Although this patient has a history of HIV infection, his illness is well controlled on antiretroviral therapy (ART), and he has an undetectable viral load.  HIV-associated dementia (HAD) occurs almost exclusively in untreated HIV-infected patients with advanced disease (eg, CD4 cell count is <200/mm3, AIDS) (Choice C).  In contrast to the characteristic cortical dysfunction seen in AD (ie, amnestic symptoms), HAD is predominantly a subcortical dementia characterized by apathy, early impairments in attention, and subcortical motor symptoms.  Because HIV-infected patients are living longer, common forms of dementias such as AD are a much more likely etiology for dementia in an ART-treated patient.

(Choice B)  Frontotemporal dementia is characterized by early and prominent behavioral/personality change and only later by significant memory deficits.  It manifests earlier than AD, typically around age 60.

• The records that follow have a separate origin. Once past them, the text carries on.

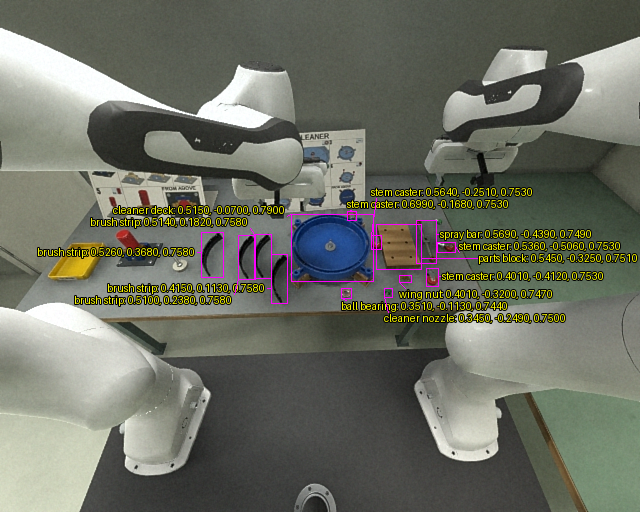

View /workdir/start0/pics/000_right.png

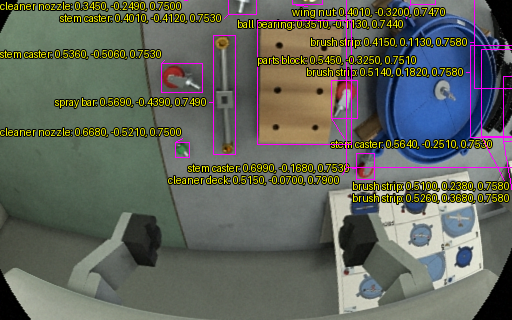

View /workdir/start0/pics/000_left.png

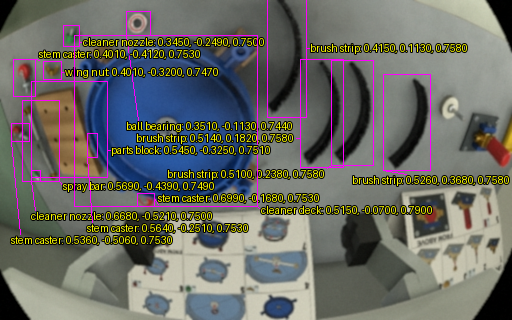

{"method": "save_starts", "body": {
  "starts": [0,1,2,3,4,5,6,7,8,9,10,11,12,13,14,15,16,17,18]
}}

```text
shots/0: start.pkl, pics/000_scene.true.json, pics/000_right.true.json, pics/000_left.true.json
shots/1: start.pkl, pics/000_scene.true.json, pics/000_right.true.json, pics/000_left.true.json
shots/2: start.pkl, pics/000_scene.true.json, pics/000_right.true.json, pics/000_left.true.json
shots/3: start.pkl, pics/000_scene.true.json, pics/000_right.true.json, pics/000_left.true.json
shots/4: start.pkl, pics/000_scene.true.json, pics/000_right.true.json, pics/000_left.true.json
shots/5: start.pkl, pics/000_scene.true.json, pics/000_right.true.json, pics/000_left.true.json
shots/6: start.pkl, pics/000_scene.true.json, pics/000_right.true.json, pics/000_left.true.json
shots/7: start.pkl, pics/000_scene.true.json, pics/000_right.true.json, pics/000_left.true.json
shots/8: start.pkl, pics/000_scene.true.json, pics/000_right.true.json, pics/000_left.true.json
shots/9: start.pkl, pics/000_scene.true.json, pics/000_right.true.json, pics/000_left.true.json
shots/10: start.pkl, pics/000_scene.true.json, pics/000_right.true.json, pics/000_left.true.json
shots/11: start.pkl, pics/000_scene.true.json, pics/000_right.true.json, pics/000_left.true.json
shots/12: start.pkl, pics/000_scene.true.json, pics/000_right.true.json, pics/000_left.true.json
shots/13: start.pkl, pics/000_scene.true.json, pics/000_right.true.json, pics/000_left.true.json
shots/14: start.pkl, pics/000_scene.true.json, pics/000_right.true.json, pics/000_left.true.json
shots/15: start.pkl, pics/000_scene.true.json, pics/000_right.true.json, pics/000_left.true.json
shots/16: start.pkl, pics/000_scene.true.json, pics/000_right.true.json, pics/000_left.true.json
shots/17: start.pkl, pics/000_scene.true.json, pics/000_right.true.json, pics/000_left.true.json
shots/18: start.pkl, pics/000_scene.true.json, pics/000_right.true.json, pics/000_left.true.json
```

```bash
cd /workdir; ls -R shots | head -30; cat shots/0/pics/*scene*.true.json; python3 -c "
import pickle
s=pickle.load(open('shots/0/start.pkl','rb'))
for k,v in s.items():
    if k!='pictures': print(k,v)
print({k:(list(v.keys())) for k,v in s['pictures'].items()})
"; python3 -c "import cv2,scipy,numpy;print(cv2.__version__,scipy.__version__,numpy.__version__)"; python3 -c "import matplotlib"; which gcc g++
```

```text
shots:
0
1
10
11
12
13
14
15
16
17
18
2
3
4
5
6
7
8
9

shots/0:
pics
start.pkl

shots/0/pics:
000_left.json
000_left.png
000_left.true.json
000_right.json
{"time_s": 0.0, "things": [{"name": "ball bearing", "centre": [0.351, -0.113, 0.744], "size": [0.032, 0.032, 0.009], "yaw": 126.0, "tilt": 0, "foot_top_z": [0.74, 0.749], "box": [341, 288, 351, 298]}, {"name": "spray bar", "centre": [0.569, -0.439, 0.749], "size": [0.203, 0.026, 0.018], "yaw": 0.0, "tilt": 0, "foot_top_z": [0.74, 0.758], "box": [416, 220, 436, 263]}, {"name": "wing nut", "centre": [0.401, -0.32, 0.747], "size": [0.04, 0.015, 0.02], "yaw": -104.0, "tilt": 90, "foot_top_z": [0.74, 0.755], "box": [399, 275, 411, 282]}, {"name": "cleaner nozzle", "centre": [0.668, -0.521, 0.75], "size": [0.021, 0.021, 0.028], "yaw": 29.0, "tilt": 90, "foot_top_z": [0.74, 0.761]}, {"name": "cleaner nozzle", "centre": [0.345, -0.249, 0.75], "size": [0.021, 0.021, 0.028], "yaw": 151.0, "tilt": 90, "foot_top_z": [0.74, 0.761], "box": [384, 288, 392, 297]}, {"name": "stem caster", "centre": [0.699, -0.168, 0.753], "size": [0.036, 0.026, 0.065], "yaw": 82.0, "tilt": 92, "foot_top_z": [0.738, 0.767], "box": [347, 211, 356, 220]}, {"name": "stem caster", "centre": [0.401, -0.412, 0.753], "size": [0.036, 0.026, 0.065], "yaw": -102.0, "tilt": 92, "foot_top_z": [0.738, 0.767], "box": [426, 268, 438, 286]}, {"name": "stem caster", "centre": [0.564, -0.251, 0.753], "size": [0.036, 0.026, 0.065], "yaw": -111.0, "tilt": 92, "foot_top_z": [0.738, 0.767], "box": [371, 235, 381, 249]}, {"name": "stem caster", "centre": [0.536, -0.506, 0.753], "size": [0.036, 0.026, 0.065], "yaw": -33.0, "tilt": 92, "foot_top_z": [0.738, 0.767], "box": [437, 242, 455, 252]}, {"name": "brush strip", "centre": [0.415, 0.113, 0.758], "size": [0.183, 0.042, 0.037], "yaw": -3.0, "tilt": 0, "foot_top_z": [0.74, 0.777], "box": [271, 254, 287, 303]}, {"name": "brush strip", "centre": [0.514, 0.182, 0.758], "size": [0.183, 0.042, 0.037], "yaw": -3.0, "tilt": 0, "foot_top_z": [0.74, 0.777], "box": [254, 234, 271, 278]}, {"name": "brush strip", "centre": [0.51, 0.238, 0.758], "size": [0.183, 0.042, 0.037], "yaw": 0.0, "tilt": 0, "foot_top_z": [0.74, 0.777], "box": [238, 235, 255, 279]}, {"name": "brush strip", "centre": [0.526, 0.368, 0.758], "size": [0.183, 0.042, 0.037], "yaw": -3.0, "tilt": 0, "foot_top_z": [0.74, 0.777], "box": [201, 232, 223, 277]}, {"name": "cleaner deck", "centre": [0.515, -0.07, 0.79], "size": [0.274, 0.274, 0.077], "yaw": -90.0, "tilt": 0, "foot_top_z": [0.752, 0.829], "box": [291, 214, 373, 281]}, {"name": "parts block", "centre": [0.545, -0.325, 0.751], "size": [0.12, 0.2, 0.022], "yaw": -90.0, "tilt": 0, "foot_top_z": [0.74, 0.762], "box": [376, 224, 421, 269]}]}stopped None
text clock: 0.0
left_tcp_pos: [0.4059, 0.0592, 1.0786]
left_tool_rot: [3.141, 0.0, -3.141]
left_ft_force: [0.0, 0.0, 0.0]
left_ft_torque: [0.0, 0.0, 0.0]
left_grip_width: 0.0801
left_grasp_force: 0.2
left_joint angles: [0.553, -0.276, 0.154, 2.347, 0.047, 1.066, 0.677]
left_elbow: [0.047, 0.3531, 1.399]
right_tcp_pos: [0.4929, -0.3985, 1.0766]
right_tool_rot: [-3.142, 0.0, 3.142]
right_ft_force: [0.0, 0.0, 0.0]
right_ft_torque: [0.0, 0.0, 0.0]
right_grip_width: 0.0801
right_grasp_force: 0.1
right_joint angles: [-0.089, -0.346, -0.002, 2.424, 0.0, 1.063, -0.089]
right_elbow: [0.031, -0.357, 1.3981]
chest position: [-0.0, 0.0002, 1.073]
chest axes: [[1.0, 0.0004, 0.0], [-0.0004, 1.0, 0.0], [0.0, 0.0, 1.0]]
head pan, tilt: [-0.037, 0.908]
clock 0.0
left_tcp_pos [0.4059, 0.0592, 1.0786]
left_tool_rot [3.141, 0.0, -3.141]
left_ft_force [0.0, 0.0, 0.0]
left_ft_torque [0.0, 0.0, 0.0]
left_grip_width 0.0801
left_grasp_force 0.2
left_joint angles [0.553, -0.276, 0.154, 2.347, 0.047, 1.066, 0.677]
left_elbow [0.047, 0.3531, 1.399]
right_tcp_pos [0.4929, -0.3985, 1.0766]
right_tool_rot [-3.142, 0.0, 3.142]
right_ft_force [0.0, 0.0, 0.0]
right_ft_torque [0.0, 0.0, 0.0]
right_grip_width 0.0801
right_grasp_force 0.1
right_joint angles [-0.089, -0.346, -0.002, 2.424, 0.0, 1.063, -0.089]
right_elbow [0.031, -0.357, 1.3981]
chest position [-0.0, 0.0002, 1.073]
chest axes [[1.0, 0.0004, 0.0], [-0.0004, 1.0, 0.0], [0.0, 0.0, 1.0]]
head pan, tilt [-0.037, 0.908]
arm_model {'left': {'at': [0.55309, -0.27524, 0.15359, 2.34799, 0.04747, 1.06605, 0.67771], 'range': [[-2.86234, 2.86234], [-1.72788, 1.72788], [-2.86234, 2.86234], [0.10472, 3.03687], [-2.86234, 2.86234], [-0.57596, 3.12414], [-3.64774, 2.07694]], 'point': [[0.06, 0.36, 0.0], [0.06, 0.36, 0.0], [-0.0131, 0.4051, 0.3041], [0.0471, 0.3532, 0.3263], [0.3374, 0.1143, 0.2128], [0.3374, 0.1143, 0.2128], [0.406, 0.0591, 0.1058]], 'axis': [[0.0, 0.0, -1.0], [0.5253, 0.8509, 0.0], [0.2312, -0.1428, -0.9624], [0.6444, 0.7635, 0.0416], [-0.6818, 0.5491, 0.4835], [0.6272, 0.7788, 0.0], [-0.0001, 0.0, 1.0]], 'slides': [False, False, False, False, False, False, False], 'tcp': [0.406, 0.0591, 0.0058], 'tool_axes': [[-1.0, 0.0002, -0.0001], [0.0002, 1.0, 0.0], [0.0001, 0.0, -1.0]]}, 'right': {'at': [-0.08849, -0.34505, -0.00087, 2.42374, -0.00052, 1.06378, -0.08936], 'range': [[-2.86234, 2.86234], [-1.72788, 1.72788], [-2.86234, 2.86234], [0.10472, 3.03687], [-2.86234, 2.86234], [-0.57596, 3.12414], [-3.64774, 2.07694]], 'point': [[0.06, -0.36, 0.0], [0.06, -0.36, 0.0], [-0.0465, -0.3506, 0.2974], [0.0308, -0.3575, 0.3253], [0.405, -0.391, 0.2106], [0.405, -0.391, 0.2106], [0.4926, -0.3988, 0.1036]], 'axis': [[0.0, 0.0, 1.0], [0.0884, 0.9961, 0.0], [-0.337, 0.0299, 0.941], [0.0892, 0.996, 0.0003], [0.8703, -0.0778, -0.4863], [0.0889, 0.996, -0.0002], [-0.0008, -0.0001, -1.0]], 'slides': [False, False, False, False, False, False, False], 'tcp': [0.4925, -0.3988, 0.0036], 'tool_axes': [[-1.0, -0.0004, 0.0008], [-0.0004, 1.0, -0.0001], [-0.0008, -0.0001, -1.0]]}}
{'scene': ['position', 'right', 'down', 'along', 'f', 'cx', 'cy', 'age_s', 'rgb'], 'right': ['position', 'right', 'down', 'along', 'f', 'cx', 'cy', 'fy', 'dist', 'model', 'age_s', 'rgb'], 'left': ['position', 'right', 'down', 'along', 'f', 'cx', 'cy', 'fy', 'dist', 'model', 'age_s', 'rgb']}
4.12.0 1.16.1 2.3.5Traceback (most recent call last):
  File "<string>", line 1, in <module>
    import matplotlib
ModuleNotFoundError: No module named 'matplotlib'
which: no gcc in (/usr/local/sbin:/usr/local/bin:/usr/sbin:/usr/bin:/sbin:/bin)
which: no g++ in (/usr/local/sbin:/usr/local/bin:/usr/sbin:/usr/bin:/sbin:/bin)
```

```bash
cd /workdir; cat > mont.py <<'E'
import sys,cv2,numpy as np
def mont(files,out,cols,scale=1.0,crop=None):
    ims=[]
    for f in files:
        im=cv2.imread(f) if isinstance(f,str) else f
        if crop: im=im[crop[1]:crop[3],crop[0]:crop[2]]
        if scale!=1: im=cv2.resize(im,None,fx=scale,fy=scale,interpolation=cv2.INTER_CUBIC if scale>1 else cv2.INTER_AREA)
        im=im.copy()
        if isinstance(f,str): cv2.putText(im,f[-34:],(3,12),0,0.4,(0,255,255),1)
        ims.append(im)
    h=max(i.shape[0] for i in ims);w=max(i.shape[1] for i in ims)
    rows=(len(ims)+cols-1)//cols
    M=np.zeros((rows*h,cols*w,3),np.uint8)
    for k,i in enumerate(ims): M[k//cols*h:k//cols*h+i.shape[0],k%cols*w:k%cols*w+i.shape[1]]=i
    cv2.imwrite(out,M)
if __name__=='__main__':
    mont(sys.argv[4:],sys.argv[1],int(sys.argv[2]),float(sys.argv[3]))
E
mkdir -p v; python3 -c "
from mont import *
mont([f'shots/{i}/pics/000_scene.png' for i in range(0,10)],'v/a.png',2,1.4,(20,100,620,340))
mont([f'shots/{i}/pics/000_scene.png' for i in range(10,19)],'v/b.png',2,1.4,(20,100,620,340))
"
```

(Choices D, E, and F)  Although syphilis, primary CNS lymphoma, and progressive multifocal leukoencephalopathy (PML) are more common in immunosuppressed patients (eg, HIV-associated AIDS), this patient has no evidence of AIDS (ie, CD4 count consistently >200/mm3).  Furthermore, the patient's presentation is not consistent with any of these conditions:

  • Late neurosyphilis is characterized by general paresis, dementia, and tabes dorsalis and typically develops 10-25 years after infection.

  • Primary CNS lymphoma in HIV-infected patients is strongly associated with Epstein-Barr virus and presents with focal neurologic findings with lesions evident on neuroimaging.

  • PML is associated with reactivation of the JC virus and presents with motor deficits, other neurologic signs, and demyelination evident on neuroimaging.

Educational objective:
Because HIV infection is being successfully managed with antiretroviral therapy and patients are living longer with lower morbidity, common forms of dementia such as Alzheimer disease have become much more common than HIV-associated dementia in these patients.  HIV-associated dementia is a severe form of subcortical dementia found almost exclusively in untreated HIV-infected patients.